When you connect a KB with dynamic filters to an agent, auto-filtering happens through this flow.

Step Details

1

Inform the AI about filters

On agent start, the system reads the KB’s filter schema and auto-adds filter hints to the tool description.For example, with a “Department” filter, the AI knows “I can filter this KB by department”.
2

Extract filter values from the question

When a user asks a question, the AI auto-extracts filter values from the content.
Question: "Show me revenue trends from the Finance team's 2024 reports"

AI extraction:
  department → "Finance" (high confidence)
  year → 2024 (high confidence)
The AI only applies filters with high confidence. If filter values can’t be determined from the question, it falls back to standard vector search without filters.
3

Build the search filter

Extracted filter values are internally converted to a filter query the search engine understands.
User input: department=Finance, year=2024

Internal: f_str_1='Finance' AND f_int_1=2024

Passed to the search engine query
4

Run filtered search

The search engine performs vector similarity search only on documents matching the filter conditions. Documents from other teams or years are excluded from search.
5

Generate the answer

Filtered relevant documents are passed to the AI to generate an accurate answer.

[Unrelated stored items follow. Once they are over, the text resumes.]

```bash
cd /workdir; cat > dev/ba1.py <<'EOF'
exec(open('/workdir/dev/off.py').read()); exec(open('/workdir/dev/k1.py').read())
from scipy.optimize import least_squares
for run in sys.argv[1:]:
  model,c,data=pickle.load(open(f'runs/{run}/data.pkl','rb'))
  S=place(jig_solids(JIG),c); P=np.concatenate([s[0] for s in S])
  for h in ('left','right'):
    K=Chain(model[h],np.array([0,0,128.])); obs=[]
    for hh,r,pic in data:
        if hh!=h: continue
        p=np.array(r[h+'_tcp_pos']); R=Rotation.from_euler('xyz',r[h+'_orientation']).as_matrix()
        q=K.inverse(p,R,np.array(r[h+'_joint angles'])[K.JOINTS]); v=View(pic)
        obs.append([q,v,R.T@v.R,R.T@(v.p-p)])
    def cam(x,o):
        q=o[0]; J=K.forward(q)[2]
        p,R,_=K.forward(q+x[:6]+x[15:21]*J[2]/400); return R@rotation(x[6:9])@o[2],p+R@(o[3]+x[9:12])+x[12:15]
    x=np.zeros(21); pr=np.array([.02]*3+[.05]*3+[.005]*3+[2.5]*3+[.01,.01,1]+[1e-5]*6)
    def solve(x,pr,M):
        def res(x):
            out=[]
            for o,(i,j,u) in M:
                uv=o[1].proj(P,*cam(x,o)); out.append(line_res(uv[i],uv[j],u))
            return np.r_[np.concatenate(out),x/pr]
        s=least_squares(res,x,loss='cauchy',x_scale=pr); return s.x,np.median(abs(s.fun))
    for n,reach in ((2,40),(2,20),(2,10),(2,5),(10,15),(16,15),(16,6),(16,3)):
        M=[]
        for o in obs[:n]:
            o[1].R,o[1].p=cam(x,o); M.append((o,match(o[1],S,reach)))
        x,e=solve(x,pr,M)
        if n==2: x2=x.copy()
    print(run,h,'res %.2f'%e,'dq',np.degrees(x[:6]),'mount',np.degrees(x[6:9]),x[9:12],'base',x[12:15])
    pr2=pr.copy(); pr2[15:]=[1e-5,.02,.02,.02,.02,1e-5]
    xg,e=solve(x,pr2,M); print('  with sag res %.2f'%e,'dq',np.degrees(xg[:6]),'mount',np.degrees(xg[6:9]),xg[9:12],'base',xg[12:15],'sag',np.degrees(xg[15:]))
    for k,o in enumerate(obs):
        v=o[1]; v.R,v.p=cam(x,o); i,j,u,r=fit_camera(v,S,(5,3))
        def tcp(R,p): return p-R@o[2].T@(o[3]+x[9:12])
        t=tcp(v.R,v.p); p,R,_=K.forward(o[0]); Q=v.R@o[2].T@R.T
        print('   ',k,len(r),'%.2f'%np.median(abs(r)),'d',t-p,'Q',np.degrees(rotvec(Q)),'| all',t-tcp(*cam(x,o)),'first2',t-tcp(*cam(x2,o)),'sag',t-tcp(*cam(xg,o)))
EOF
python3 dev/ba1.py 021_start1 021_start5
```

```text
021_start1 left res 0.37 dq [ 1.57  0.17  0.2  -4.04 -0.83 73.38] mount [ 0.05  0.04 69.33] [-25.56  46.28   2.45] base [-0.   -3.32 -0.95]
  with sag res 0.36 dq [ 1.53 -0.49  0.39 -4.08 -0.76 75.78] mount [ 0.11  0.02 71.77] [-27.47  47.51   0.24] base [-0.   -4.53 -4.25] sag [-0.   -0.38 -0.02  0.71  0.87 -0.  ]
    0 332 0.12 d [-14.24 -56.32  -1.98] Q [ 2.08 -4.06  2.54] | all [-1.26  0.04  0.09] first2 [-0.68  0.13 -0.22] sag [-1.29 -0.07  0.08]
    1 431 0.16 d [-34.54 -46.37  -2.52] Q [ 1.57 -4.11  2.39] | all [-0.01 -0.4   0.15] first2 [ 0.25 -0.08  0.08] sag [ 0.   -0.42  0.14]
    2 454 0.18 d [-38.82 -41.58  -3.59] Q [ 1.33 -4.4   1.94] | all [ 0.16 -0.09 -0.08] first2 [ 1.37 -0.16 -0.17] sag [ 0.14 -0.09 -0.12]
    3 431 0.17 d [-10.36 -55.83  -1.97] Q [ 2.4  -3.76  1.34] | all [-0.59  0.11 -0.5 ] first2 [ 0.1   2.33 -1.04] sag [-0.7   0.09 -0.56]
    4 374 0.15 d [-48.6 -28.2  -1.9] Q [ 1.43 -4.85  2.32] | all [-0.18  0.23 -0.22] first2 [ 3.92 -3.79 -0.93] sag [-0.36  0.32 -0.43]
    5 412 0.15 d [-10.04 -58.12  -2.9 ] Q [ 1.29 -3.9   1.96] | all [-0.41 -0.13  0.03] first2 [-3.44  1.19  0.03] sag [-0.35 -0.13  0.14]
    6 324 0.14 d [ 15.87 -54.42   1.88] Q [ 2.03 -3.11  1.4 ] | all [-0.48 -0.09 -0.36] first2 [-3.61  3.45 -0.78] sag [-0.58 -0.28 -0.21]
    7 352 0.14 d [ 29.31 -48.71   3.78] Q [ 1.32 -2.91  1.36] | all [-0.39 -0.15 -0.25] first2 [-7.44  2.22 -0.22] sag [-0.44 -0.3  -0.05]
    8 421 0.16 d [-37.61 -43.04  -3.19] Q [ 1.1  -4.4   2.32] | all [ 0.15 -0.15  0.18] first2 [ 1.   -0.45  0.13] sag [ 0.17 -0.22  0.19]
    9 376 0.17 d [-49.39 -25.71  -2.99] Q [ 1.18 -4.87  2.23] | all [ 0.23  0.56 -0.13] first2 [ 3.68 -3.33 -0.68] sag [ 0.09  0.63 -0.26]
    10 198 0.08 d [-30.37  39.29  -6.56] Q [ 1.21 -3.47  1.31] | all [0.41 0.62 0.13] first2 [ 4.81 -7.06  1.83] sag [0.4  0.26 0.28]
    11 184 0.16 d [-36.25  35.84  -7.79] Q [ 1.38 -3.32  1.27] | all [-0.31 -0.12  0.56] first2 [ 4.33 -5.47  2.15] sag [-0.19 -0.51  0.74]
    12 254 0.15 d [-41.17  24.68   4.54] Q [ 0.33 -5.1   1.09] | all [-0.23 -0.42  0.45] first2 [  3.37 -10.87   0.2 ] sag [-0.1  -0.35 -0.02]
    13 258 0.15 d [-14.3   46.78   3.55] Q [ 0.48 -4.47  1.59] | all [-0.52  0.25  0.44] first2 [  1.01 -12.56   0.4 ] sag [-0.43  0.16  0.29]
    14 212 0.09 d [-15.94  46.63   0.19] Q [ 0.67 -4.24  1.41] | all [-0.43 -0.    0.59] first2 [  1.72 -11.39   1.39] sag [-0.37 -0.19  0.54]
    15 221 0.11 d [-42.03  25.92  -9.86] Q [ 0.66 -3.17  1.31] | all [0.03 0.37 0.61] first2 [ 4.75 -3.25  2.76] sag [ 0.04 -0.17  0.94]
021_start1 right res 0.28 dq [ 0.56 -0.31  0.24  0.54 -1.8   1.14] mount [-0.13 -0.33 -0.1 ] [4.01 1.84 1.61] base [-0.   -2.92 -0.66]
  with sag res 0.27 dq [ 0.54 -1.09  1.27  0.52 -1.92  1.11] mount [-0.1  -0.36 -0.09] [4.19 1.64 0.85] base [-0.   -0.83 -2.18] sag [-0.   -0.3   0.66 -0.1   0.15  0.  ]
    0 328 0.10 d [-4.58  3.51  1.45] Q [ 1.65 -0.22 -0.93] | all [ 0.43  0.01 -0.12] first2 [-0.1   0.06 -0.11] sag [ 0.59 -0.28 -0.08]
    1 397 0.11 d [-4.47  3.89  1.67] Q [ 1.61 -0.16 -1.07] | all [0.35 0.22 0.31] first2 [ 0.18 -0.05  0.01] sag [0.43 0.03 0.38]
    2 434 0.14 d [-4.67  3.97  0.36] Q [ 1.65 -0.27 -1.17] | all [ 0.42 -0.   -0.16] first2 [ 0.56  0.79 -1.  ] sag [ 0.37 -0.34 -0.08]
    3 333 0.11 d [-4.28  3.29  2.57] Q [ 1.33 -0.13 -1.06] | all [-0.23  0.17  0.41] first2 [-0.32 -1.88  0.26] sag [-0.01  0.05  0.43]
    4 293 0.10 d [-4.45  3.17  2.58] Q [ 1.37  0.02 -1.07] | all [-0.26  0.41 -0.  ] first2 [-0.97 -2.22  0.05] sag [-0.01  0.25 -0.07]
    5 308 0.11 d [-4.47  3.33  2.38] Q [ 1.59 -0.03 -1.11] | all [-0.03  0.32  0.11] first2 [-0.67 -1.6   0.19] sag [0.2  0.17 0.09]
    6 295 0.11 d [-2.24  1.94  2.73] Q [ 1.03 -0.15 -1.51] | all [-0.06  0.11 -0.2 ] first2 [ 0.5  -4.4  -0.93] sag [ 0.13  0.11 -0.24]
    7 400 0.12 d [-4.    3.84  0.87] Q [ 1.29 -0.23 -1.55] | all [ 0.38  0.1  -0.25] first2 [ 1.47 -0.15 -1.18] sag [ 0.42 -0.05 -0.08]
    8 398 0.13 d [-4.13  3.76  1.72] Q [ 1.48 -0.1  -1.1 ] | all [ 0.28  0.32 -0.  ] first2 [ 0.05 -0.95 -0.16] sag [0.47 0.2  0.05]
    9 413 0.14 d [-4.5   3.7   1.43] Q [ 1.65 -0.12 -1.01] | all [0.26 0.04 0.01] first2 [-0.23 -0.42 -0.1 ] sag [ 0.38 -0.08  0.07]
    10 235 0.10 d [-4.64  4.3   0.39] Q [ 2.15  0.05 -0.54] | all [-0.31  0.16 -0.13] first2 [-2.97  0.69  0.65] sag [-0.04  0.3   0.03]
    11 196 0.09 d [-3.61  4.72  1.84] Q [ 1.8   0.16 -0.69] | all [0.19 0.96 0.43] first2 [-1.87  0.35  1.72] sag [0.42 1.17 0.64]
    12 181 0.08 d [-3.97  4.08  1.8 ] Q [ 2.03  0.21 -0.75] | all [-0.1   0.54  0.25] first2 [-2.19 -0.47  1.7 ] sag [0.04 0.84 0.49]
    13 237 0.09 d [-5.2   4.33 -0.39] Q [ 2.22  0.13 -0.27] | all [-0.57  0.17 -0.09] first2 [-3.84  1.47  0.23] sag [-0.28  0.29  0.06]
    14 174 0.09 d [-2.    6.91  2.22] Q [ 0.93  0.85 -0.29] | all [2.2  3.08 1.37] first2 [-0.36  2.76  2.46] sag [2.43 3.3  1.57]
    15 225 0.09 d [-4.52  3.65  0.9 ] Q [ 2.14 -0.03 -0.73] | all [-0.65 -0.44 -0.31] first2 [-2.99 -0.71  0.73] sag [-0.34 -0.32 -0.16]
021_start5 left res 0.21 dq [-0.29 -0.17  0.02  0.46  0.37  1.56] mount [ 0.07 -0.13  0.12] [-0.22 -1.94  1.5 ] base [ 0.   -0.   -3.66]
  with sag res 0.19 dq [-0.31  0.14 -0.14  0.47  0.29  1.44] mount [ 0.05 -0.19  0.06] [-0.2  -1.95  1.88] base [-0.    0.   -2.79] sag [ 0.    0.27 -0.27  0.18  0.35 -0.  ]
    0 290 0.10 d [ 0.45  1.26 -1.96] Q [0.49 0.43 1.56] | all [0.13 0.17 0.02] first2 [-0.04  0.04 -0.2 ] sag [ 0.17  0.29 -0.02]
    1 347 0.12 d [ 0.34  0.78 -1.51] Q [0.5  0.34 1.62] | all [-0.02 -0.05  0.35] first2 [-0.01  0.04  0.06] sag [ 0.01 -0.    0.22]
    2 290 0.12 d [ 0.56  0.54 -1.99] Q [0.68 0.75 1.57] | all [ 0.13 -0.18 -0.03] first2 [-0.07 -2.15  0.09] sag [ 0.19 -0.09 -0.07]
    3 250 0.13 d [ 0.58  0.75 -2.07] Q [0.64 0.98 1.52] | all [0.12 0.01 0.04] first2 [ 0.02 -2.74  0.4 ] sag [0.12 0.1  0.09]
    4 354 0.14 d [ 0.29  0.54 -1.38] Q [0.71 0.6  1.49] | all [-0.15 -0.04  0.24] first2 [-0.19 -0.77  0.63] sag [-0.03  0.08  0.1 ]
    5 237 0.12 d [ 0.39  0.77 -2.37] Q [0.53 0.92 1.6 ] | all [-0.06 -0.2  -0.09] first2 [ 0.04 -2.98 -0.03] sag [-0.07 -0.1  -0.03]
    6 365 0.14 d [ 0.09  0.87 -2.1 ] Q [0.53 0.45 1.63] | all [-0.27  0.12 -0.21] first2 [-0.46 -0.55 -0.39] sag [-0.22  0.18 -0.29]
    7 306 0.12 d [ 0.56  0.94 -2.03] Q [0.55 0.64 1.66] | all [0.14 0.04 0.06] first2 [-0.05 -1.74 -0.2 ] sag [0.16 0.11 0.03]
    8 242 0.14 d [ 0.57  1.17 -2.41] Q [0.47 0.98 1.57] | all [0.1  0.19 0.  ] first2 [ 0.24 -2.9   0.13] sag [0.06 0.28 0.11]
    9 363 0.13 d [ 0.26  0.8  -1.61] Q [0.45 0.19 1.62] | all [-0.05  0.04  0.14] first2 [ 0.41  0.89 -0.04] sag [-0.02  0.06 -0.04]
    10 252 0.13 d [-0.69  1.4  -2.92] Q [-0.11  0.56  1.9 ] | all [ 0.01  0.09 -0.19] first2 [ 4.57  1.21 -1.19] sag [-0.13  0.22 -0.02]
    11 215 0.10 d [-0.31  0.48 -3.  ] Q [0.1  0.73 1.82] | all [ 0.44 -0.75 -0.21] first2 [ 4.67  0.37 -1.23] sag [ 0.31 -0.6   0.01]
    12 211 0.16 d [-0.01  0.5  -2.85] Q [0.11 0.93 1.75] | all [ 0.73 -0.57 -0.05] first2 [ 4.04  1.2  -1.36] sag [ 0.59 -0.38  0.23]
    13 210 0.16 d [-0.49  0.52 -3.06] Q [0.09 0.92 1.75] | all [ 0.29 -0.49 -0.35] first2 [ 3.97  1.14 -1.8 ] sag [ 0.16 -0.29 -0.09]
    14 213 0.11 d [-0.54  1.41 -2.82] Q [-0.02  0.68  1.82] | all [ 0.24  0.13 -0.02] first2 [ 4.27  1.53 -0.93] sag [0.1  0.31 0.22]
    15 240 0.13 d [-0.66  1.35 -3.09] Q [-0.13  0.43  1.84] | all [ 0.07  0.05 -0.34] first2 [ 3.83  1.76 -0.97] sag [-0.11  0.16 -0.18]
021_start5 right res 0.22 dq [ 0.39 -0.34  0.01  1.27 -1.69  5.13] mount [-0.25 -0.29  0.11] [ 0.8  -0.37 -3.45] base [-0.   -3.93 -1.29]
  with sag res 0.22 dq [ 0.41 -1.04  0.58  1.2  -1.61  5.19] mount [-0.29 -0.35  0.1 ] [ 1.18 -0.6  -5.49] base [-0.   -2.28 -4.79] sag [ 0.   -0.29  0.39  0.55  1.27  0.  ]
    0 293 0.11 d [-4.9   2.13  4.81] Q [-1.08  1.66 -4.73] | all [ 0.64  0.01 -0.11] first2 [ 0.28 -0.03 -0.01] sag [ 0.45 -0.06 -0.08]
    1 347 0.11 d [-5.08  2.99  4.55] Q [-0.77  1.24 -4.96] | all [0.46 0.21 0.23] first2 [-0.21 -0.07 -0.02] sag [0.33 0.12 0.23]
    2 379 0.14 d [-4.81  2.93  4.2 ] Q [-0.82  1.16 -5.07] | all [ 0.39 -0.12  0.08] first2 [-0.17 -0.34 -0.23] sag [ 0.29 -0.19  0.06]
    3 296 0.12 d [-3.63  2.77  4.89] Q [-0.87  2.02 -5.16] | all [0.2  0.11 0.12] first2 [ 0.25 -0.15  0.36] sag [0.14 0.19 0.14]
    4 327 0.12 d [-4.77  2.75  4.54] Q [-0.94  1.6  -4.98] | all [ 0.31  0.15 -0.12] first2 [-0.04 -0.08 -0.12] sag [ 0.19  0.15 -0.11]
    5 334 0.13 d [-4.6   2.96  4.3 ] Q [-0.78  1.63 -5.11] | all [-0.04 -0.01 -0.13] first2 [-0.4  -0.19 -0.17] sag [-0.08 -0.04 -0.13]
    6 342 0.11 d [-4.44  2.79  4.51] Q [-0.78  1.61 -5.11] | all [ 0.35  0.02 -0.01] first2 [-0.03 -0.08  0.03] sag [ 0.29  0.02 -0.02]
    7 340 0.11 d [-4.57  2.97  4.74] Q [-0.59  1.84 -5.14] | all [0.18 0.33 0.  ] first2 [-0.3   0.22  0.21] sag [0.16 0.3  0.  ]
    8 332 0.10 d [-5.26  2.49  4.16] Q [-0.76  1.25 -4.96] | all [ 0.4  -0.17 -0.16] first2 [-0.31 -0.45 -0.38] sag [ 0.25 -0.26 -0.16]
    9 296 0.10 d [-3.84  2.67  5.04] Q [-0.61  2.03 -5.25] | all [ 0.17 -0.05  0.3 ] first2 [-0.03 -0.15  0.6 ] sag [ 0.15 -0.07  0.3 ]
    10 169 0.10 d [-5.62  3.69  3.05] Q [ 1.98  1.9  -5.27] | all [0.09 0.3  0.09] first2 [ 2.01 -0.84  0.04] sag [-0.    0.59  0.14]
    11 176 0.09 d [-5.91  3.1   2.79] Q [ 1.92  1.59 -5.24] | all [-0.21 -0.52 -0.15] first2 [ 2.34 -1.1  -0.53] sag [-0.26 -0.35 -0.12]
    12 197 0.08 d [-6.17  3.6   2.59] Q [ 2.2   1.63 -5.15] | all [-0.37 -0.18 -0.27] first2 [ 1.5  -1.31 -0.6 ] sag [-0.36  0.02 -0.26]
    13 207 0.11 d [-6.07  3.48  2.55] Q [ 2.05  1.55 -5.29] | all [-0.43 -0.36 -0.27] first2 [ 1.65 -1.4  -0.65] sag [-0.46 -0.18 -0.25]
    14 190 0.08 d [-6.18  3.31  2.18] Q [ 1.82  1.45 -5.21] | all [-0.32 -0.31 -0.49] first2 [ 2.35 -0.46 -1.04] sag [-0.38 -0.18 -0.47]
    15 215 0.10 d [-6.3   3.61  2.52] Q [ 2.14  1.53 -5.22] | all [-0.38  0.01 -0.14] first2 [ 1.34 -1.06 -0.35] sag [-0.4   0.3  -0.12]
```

Tool Description and Filters

The tool description is the key signal that helps the AI agent decide when to use a Knowledge Base, and which filter to apply.
Without Tool DescriptionWith Tool Description
KB selectionDecided by KB general description (may be inaccurate)Clear purpose guidance for accurate selection
Filter usageMay not know filters existKnows which filter to use in which situation
AI auto-generation recommended: Click the auto-generate button next to the tool description field — the AI drafts the tool description based on the KB name + description + file list + filter info.
After changing the filter schema, regenerate the tool description. New filter info must be reflected in the tool description for the AI to use filters accurately.

Caveats

AI extraction analyzes about the first 4,000 characters of the document — if key information is in later sections, extraction can be inaccurate. Review results and edit manually as needed.
Adding a filter field leaves existing files’ values empty. Run bulk extraction in AI mode to populate the new field. Removing a field also removes that metadata.
Slot counts are limited per type to optimize the search engine index structure:
  • Enum: max 4
  • Collection: max 4
  • Number: max 2
  • Date: max 2
Sufficient for most document classifications. If you need finer classification, consider splitting into separate Knowledge Bases.